Это «завтра» оказалось для Люсьена одним из тех дней, когда молодые люди рвут на себе волосы и клянутся более не выполнять глупой роли вздыхателя. Он освоился со своим положением. Поэт, когда-то робко садившийся на кончик стула в священном будуаре ангулемской королевы, преобразился в требовательного любовника. Шести месяцев было достаточно, чтобы он возомнил себя равным Луизе и пожелал быть ее господином. Он вышел из дому с непреклонным решением пойти на безрассудство, поставить жизнь на карту, воспользоваться всеми доводами пламенного красноречия, сказать, что он потерял голову, не способен думать, не способен написать ни строчки. Иные женщины испытывают отвращение к предумышленной решимости, что делает честь их щепетильности; они охотно уступают увлечению, но не требованиям. Вообще нет любителей навязанного удовольствия. Г-жа де Баржетон заметила в выражении лица Люсьена, в его глазах, в манерах ту взволнованность, которая обличает заранее обдуманное решение: она сочла необходимым расстроить его замысел, отчасти из духа противоречия, отчасти из возвышенного понимания любви. Как женщина, любящая все преувеличивать, она преувеличивала и значение своей особы. Ведь в своих глазах г-жа де Баржетон была владычицей, Беатриче, Лаурой. Она воображала себя восседающей, как в Средние века, под балдахином на литературном турнире, и Люсьен должен был завоевать ее, одержав немало побед; ему полагалось затмить «вдохновенного ребенка», Ламартина, Вальтера Скотта, Байрона. Существо возвышенное, она смотрела на свою любовь как на облагораживающее начало: желания, которые она внушала Люсьену, должны были пробудить в нем жажду славы. Это женское донкихотство проистекает из чувства, освящающего любовь, оно достойно уважения, ибо обращает ее на пользу человеку, облагораживает, возвышает.
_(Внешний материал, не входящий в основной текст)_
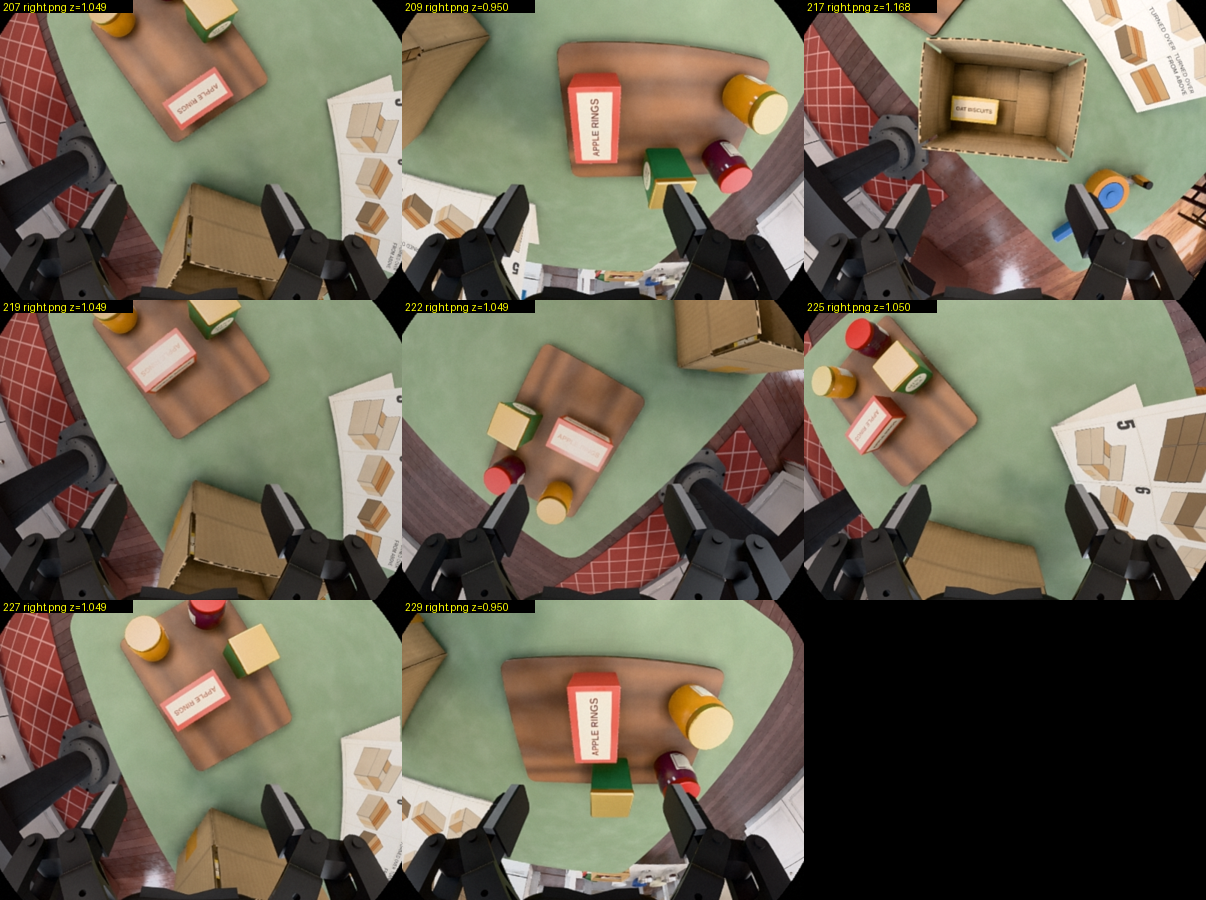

Положив играть роль Дульцинеи в жизни Люсьена не менее семи или восьми лет, г-жа де Баржетон желала, подобно многим провинциалкам, заставить своего возлюбленного своеобразным закабалением, длительным постоянством как бы выкупить ее особу, – короче, она желала подвергнуть своего друга искусу.

Когда Люсьен начал сражение одной из тех нервических вспышек, что забавляют женщин, достаточно владеющих собою, и огорчают только любящих, Луиза приняла исполненную достоинства позу и повела длинную речь, уснащенную высокопарными словами.

– Где же ваши обещания, Люсьен? – сказала она наконец. – Избавьте же столь сладостное настоящее от упреков совести, ведь позже они отравят мне жизнь. Не портите будущего! И, говорю с гордостью, не портите настоящего! Ужели мое сердце не принадлежит вам вполне? Чего же вы еще желаете? Неужто ваша любовь уступает влиянию чувственности? Но не в том ли преимущество любимой женщины, чтобы вынудить чувственность умолкнуть? За кого вы меня принимаете? Ужели я более не ваша Беатриче? И разве я для вас не больше чем просто женщина? А ежели не так, стало быть, я нечто меньшее…

– Вы то же самое сказали бы человеку, которого не любите! – в ярости вскричал Люсьен.

– Если вы в моих словах не чувствуете истинной любви, вы никогда не будете достойны меня.

– Вы начинаете сомневаться в моей любви, желая избавить себя от труда отвечать на нее, – сказал Люсьен, в слезах бросаясь к ее ногам.

Бедный мальчик плакал всерьез: он видел, что еще долго придется ему стоять у врат рая. То были слезы поэта, уязвленного в своем могуществе, слезы ребенка, обиженного отказом в желанной игрушке.

– Вы никогда меня не любили! – вскричал он.

– Вы сами не верите тому, что говорите, – отвечала она, польщенная его бурным чувством.